For the portable device studies, many of the issues noted above regarding PSG also apply. In addition, device features such as equipment failure rates, night to night reproducibility, price, compliance, and safety are rarely reported. Differences in method of analysis of data recordings were often not tested or appreciated (visual vs. automated). Most importantly, few portable devices intended for unattended use at home have been validated under those conditions of use. Portable studies are also typically not based upon sleep time, as are the standard PSGs to which they are compared. Therefore, the question remains as to the necessity of basing AI or AHI upon sleep time, and whether commonly used surrogates of sleep in these studies, such as body movement, are valid.

In the studies which report high frequencies of comorbidities, a causal association has not been shown. Much has been presumed on the basis of the physiologic observations of repeated hypoxemia contributing to systemic and pulmonary hypertension, and coronary and cerebrovascular insufficiency. However, studies reporting actual clinical consequences of certain AIs, with or without treatment, are not well represented in this literature base. Perhaps a review of treatment studies would yield more useful information in this regard. Also, the ongoing Sleep Heart Study (A. Pack, personal communication) may eventually clarify whether SA is an independent risk factor for cardiovascular events.

Estimates of prevalence of SA in general populations are weak due to the fact that these estimates are typically based upon unvalidated tests, not the gold standard PSG. The one stand-out in this set of studies is that of the ongoing Wisconsin Sleep Study Cohort (Young, Palta, Dempsey, et al., 1993).

With regard to strengths of the evidence base, there are several. This evidence base represents the best available evidence derived from relevant diagnostic literature in 5 languages. It is more comprehensive than previous reviews, and it is unlikely that any important diagnostic studies were missed. Restricting data extraction and data analysis to those studies with features most likely to yield useful diagnostic test information, specifically to those studies reporting sensitivity and specificity of diagnostic maneuvers, is consistent with study selection approaches previously employed by the ASDA Standards of Practice Committee in its 1994 statements (Ferber, Millman, Coppola, et al., 1994), in its 1997 statements (Chesson, Ferber, Fry, et al., 1997 and Polysomnography Task Force, 1997), and the Blue Cross/Blue Shield Technology Evaluation Committee 1996 assessment of portable sleep studies. Furthermore, this established database is now updatable. It serves as a valuable resource to practitioners and researchers, provided it is maintained current.

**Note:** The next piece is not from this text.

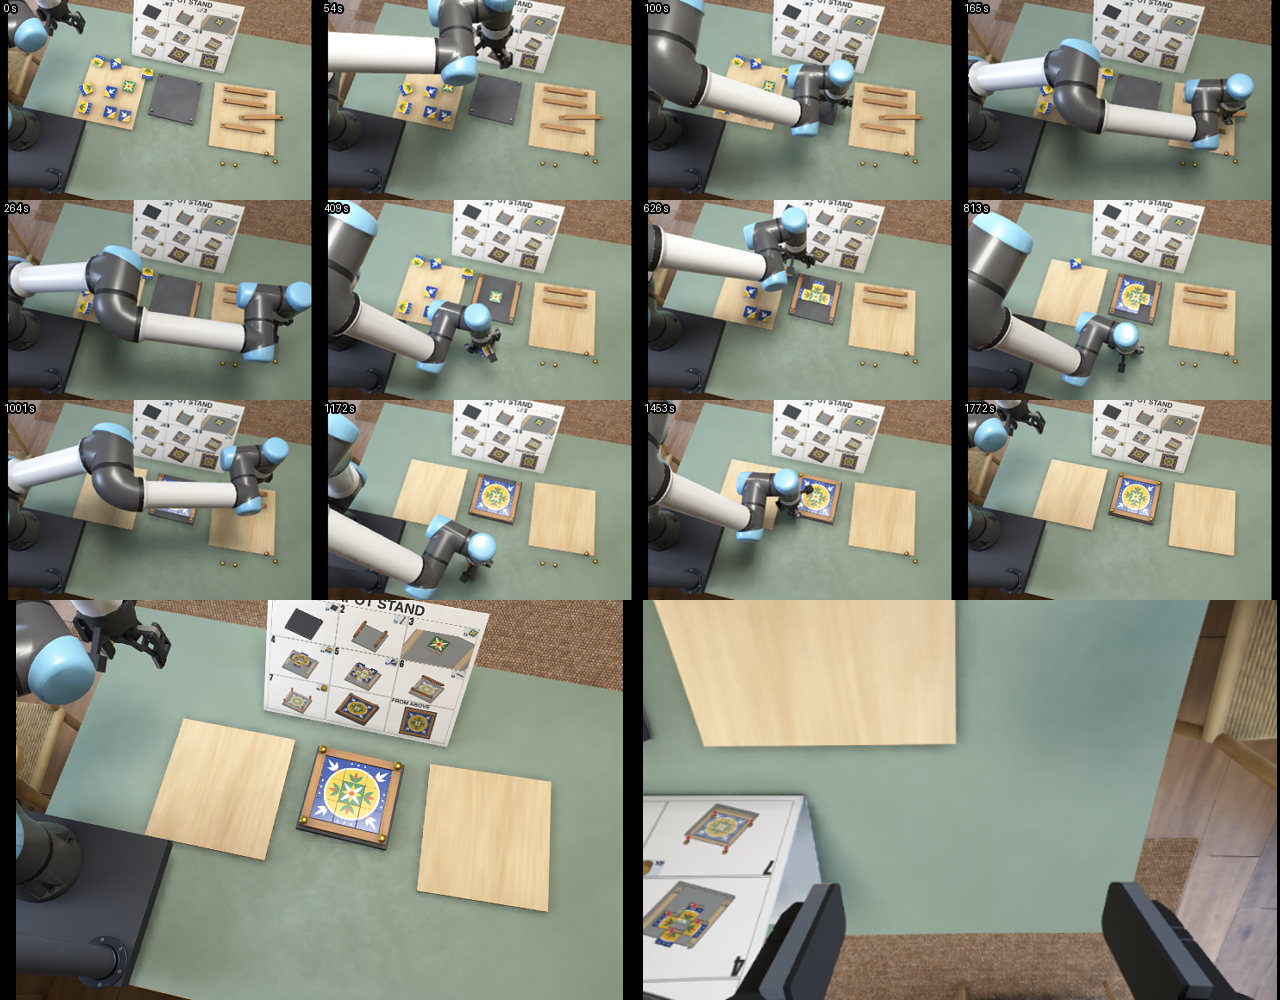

Another strength is the statistical approach. This is the first time summary ROC curves have been constructed for studies with sufficient data in SA. These curves indicate the degree of heterogeneity between the study sets, as well as the relationship between sensitivity and specificity within each study set.

Another strength lies in the fact that the review has been performed by investigators independent of the field of SA and hence is free of conflicts of interest. On the other hand, multiple stakeholders have had a voice in the project from its inception: consumers, government, insurers, sleep laboratory personnel, and clinicians have all had opportunity to contribute ideas and perspectives.